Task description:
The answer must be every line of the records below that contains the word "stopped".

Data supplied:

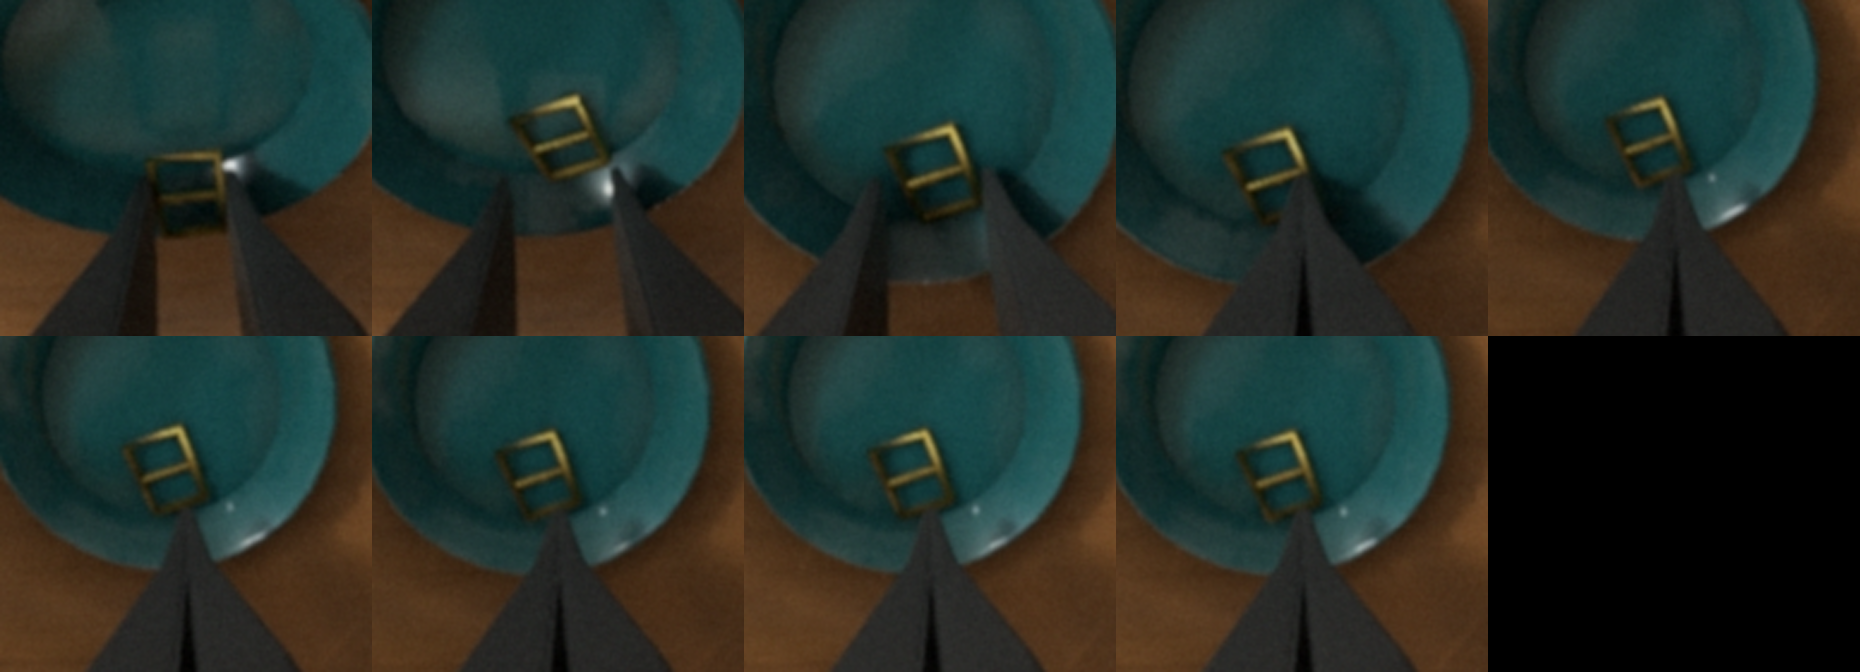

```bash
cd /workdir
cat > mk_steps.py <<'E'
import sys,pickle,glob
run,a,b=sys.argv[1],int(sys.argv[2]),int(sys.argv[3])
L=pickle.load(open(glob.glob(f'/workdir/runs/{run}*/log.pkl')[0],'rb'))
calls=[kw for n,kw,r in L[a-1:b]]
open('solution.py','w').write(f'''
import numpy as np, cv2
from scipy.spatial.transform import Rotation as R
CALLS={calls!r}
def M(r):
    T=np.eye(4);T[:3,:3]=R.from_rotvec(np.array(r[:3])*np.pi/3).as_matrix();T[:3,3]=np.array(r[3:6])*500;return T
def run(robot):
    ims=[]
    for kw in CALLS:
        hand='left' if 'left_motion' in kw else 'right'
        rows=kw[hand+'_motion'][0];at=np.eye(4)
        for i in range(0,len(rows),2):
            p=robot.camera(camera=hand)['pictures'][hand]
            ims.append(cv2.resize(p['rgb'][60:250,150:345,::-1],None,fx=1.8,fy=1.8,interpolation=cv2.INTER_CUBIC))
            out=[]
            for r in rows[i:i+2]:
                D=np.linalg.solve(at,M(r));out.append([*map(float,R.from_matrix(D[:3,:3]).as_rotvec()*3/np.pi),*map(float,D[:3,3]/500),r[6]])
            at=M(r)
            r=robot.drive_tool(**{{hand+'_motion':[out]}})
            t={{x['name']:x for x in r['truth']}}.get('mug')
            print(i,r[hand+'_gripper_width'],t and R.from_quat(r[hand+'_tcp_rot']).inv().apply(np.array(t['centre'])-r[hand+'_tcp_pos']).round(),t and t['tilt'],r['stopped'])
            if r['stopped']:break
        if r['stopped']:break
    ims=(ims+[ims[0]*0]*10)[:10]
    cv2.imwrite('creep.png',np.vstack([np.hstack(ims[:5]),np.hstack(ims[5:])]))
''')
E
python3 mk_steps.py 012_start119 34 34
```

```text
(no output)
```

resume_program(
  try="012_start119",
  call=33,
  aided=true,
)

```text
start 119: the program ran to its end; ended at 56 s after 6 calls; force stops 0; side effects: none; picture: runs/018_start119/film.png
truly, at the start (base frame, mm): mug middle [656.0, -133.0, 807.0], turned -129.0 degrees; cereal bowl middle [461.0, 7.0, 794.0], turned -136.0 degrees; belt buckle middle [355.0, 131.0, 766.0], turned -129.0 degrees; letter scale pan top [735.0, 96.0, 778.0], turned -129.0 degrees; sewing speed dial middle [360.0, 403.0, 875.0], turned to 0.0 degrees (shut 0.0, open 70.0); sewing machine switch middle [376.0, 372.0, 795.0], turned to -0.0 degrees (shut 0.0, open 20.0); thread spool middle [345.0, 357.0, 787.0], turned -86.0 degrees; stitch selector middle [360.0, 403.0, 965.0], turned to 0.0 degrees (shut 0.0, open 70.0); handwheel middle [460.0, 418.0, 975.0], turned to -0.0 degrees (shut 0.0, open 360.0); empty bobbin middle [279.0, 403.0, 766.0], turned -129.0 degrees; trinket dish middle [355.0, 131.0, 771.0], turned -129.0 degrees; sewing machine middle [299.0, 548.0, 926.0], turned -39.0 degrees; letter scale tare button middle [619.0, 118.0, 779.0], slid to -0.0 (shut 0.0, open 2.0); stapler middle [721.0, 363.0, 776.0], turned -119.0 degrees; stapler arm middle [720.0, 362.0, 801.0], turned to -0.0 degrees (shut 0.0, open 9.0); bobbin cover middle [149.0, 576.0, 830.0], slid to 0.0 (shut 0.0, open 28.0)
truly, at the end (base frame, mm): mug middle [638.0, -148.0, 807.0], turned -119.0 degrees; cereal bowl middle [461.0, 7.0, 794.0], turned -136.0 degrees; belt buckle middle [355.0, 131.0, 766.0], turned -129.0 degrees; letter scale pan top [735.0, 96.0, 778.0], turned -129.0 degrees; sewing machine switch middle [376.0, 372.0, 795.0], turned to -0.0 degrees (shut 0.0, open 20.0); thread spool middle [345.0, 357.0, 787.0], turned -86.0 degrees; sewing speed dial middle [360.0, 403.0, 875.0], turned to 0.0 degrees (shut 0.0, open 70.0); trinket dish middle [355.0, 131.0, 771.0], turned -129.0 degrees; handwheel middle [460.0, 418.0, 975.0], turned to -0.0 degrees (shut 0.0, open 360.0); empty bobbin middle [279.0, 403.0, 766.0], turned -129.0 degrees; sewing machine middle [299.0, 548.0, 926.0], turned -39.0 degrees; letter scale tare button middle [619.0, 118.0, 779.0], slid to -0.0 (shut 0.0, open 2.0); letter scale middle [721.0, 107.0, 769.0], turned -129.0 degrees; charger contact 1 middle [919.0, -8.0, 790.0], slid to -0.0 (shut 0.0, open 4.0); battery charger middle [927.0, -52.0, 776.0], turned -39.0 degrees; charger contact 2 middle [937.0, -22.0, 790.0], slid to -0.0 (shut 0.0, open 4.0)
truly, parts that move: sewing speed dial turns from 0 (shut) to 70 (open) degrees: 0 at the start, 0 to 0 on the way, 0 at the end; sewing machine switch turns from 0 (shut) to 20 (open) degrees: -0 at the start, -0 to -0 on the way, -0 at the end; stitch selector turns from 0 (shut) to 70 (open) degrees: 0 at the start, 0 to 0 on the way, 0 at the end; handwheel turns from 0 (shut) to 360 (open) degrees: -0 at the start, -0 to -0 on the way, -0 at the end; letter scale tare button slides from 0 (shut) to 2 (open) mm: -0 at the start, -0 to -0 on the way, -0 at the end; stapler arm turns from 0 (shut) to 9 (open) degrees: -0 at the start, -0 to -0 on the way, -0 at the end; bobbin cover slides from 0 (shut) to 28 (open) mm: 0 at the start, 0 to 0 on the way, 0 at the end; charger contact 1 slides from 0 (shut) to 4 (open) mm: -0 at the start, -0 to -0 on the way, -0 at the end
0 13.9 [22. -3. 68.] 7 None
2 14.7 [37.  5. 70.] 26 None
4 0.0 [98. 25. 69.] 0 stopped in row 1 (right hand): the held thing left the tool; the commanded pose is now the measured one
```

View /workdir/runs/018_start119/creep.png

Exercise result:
            print(i,r[hand+'_gripper_width'],t and R.from_quat(r[hand+'_tcp_rot']).inv().apply(np.array(t['centre'])-r[hand+'_tcp_pos']).round(),t and t['tilt'],r['stopped'])
            if r['stopped']:break
        if r['stopped']:break
4 0.0 [98. 25. 69.] 0 stopped in row 1 (right hand): the held thing left the tool; the commanded pose is now the measured one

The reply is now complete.